Watson v. Philip Morris-Class Action Defense Issues: U.S. Supreme Court Rejects Tobacco Company Argument That Heavily Regulated Industry Falls Within Scope of Federal Officer Removal Statute

Jun 12, 2007 | By: Michael J. Hassen

In Decision with Significant Impact on Defense of Class Action Lawsuits, U.S. Supreme Court Holds that Private Party cannot Remove Lawsuit to Federal Court under Federal Officer Removal Statute Merely because it Complies with Federal Laws

Plaintiffs filed a suit in Arkansas state court against Philip Morris alleging violations of the state’s unfair and deceptive business practices statutes arising out of its marketing of “light” cigarettes, which plaintiffs argued suggested that they were “safer” – i.e., lower in tar and nicotine – than regular cigarettes. Watson v. Philip Morris Cos., Inc., 551 U.S. __, 127 S.Ct. 2301 [Slip Opn., at 1-2] (2007). Defense attorneys removed the action to federal court on the basis of the federal officer removal statute, which the district court agreed authorized removal, id., at 2. The Supreme Court explained that the district court reasoned the lawsuit “attacked Philip Morris’ use of the Government’s method of testing cigarettes” and that plaintiffs “had sued Philip Morris for ‘act[s]’ taken ‘under’ the Federal Trade Commission, a federal agency (staffed by federal ‘officer[s]’).” Id. The district court certified the question for interlocutory review, and the Eighth Circuit affirmed “emphasiz[ing] the FTC’s detailed supervision of the cigarette testing process” and relying upon cases authorizing removal “by heavily supervised Government contractors.” Id., at 2-3. The Eighth Circuit held that Philip Morris was “acting under” the FTC with respect to its marketing of “light” cigarettes, thus authorizing removal.

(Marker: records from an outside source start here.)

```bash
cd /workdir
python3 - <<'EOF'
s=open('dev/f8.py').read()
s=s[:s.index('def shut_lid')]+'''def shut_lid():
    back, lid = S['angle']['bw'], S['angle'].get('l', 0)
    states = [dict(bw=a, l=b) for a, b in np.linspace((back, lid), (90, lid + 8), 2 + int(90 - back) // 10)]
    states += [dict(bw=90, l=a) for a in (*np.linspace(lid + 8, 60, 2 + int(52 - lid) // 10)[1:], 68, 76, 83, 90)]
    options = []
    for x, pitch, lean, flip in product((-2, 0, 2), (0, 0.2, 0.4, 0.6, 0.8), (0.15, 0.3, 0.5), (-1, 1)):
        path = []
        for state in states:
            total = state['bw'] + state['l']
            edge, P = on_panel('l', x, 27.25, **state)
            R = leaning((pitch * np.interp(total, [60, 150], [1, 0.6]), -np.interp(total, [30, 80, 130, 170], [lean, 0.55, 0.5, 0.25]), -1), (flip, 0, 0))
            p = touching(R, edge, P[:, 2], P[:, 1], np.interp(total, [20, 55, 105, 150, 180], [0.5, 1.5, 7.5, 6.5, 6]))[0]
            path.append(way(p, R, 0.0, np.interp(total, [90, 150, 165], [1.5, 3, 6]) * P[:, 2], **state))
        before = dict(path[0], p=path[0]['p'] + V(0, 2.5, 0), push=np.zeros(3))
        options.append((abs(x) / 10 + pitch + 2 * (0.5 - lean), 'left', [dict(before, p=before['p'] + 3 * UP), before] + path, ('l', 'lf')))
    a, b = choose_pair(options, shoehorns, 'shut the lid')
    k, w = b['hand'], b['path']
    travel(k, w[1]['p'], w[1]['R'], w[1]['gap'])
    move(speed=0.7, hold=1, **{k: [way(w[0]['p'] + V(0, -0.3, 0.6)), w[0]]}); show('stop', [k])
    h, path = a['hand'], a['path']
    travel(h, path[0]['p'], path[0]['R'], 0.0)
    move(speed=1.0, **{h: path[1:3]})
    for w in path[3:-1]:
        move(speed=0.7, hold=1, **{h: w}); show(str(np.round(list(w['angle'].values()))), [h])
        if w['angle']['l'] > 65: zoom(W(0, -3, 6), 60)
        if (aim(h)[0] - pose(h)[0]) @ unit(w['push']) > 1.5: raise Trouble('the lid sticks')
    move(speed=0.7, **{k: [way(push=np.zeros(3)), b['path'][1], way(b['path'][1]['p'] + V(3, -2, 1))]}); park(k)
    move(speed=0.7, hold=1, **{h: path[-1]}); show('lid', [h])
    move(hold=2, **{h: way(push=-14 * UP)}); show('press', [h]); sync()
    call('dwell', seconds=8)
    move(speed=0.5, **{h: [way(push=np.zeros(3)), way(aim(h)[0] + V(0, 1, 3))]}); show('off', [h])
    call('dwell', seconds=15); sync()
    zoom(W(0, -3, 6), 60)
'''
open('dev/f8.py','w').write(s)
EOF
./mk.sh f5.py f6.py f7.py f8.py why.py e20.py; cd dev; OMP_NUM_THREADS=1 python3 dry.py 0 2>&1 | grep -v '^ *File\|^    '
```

Id., at 3. The Supreme Court granted certiorari and reversed.

The federal officer removal statute, 28 U.S.C. § 1442(a)(1), permits removal of suits brought against the “United States or any agency thereof or any officer (or any person acting under that officer) of the United States or of any agency thereof, sued in an official or individual capacity for any act under color of such office” (italics added). The Supreme Court recognized that the phrase “acting under” are “broad” and that “the statute must be ‘liberally construed,’” but added that “broad language is not limitless.” Watson, at 3 (citations omitted). The High Court’s analysis of the legislative history led it to conclude that the Congressional intent was to cover persons “aiding or assisting” federal officers in the performance of their duties, or acting directly “under or by authority of any such officer.” Id., at 3-7. So viewed, the Supreme Court held that the words “acting under” in the federal officer removal statute must be a reference to “a relationship that involves ‘acting in a certain capacity, considered in relation to one holding a superior position or office.’” Id., at 7. “In our view, the help or assistance necessary to bring a private person within the scope of the statute does not include simply complying with the law.” Id., at 8 (italics in original).

The Supreme Court summarized its holding at page 9 as follows: “The upshot is that a highly regulated firm cannot find a statutory basis for removal in the fact of federal regulation alone. A private firm’s compliance (or noncompliance) with federal laws, rules, and regulations does not by itself fall within the scope of the statutory phrase ‘acting under’ a federal ‘official.’ And that is so even if the regulation is highly detailed and even if the private firm’s activities are highly supervised and monitored. A contrary determination would expand the scope of the statute considerably….” Accordingly, a unanimous Supreme Court reversed the Eighth Circuit. Id., at 14.